Alabama is facing a crisis regarding hospital operating costs. Alabama hospitals posted a 79% decrease in operating margin from 2019-2022, putting rural hospitals at risk for closure. Total hospital expenses have increased by $2.6 billion from pre-pandemic levels, with Alabama hospitals spending 30% more on labor in 2022 than in 2019.

Dr. Menger argues that reform needs to break up the large hospital system mergers, acquisitions and consolidation. “This is destroying competition, limiting care options for patients, and burning out our physician and nurse workforce,” according to Dr. Menger. The solution requires reform, accountability and competition.

  • The first solution is to reduce the administrative bloat of health care. Hospital executive salaries have far outpaced any physician salary increase, and reform needs to focus on the patient and the physician.
  • The second solution is holding non-profit hospitals accountable when they receive government monies. Due to market consolidation, large hospital systems are everywhere in their community and can use that sprawling stature to manipulate the drug market.
  • The third solution is to inject competition into the stale hospital-dominated system. Recent rulings have usurped non-compete clauses, allowing doctors to compete for wages in a regional market.

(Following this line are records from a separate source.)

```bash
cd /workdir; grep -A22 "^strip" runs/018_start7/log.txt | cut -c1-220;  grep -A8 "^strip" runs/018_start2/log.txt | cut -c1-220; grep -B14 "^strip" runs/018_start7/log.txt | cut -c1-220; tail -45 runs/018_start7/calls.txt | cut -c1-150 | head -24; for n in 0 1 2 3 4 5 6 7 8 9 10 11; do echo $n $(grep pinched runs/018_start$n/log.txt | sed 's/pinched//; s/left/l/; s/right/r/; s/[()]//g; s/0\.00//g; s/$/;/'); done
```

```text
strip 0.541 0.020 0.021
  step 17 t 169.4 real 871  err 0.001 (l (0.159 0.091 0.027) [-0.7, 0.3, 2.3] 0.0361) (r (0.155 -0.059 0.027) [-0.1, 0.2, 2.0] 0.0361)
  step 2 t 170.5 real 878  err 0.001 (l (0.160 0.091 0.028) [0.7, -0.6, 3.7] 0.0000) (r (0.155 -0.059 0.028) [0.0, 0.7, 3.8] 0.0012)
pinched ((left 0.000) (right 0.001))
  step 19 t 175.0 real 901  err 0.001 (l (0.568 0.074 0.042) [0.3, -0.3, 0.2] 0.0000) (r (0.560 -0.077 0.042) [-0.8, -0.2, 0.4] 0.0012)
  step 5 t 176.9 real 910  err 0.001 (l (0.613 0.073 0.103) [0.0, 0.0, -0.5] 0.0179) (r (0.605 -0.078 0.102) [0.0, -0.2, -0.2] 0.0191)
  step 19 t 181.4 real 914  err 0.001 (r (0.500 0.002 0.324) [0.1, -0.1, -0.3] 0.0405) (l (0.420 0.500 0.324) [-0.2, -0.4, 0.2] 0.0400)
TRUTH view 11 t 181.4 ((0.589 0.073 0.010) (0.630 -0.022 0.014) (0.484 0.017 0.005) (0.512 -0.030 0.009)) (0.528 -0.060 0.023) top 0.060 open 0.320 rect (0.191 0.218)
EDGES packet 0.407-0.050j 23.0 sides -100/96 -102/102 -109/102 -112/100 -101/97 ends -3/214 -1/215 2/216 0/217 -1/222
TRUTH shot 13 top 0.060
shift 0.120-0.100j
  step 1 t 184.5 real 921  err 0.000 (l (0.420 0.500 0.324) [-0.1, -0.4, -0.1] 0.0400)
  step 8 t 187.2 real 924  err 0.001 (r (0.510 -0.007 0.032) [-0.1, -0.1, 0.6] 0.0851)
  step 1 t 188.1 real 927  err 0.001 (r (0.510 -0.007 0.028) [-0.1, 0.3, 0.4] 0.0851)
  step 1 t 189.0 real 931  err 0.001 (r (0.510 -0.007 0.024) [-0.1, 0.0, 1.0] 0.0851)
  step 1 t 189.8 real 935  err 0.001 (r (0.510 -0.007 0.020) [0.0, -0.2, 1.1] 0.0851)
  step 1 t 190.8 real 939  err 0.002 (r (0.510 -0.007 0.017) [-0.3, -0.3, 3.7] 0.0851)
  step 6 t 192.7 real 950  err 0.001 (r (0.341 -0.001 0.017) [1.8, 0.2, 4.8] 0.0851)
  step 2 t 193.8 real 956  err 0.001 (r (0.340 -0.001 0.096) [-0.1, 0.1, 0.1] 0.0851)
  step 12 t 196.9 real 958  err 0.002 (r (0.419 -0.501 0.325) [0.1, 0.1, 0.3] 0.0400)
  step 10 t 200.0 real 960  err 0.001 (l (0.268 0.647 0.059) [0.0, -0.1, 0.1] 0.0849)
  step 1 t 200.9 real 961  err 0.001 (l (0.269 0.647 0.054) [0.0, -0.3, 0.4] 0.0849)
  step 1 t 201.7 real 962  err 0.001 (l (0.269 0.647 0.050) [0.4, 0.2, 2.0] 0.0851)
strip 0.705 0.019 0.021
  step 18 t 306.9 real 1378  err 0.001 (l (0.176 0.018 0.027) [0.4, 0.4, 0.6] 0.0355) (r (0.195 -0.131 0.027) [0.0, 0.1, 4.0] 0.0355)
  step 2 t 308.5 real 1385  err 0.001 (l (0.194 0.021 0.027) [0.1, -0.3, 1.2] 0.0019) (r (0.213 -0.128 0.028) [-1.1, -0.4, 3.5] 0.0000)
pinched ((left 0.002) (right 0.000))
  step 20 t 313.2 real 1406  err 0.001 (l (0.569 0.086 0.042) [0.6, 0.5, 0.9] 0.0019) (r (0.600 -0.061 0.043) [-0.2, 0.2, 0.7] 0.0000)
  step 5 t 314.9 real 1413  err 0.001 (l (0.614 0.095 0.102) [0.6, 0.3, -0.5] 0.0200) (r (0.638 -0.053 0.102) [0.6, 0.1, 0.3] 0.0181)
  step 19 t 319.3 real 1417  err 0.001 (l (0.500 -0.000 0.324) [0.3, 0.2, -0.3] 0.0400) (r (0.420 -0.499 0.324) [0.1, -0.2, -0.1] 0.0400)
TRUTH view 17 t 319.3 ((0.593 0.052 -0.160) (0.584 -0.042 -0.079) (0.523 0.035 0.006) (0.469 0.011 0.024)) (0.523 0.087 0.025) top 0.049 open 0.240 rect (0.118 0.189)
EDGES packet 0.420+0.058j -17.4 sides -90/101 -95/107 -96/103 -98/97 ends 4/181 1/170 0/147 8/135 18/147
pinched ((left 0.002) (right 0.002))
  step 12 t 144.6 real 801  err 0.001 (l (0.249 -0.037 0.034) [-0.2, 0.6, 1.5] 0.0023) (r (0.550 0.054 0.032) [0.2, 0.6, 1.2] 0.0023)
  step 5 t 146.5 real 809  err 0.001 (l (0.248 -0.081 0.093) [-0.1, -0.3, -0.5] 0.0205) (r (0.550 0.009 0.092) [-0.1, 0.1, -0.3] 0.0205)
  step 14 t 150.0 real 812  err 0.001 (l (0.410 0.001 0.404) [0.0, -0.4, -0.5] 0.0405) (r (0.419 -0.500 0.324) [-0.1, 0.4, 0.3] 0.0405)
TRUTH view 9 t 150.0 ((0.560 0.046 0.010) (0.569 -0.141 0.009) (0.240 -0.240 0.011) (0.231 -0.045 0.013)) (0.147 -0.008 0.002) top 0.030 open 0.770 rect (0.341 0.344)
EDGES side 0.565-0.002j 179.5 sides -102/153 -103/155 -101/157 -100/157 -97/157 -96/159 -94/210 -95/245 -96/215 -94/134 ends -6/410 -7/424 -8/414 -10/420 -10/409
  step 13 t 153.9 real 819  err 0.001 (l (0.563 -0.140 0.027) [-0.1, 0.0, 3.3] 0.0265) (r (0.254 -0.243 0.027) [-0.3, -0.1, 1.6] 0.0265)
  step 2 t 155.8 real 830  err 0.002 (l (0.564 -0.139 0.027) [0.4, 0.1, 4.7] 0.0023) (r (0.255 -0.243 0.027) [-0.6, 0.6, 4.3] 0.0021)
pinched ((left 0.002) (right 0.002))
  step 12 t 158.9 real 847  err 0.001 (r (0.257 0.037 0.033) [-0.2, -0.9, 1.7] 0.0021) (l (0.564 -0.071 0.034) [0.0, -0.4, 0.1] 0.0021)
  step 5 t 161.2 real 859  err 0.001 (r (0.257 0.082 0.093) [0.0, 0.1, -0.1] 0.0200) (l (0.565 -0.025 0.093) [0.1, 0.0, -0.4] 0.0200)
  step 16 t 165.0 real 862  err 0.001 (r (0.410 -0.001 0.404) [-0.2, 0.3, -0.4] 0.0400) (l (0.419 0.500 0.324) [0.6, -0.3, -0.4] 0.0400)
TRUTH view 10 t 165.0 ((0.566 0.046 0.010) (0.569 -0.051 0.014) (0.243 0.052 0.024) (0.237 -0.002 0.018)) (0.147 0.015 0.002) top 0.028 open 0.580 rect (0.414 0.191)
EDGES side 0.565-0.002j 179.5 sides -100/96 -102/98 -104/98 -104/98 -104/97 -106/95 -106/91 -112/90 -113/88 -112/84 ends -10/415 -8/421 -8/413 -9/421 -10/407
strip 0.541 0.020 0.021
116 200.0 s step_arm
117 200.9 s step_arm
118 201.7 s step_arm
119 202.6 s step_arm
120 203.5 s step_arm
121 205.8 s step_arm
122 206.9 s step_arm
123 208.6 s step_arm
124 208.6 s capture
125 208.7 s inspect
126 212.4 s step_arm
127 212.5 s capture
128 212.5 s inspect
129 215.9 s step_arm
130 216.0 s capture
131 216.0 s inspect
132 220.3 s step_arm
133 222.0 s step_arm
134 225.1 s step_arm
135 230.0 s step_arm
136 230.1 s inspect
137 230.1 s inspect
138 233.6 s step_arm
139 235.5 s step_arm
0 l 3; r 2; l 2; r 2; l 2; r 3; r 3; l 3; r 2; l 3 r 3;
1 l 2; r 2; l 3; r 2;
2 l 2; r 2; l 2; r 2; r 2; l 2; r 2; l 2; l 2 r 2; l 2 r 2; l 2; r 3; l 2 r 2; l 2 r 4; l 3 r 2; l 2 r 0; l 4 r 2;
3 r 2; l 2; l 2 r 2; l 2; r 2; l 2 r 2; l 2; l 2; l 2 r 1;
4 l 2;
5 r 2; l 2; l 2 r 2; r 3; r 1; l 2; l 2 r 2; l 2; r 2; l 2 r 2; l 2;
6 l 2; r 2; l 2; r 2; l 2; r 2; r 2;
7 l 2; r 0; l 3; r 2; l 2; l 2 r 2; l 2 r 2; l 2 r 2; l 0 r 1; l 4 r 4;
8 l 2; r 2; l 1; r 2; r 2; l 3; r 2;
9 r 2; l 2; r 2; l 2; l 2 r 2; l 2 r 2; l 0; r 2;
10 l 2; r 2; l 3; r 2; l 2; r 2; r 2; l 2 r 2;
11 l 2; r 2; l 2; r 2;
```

Click here to read the full op-ed by Dr. Menger.

Editor’s Note: Organized neurosurgery aims to improve competition in the health care system by increasing scrutiny of hospital and other health care consolidation, removing restrictions on physician ownership of hospitals and other ancillary services, establishing network adequacy standards and broadening health insurance coverage options.

In the recently released 2023 Legislative & Regulatory Agenda, the American Association of Neurological Surgeons and the Congress of Neurological Surgeons outline health policy action items the neurosurgical societies plan to advance with Congress and the Biden Administration.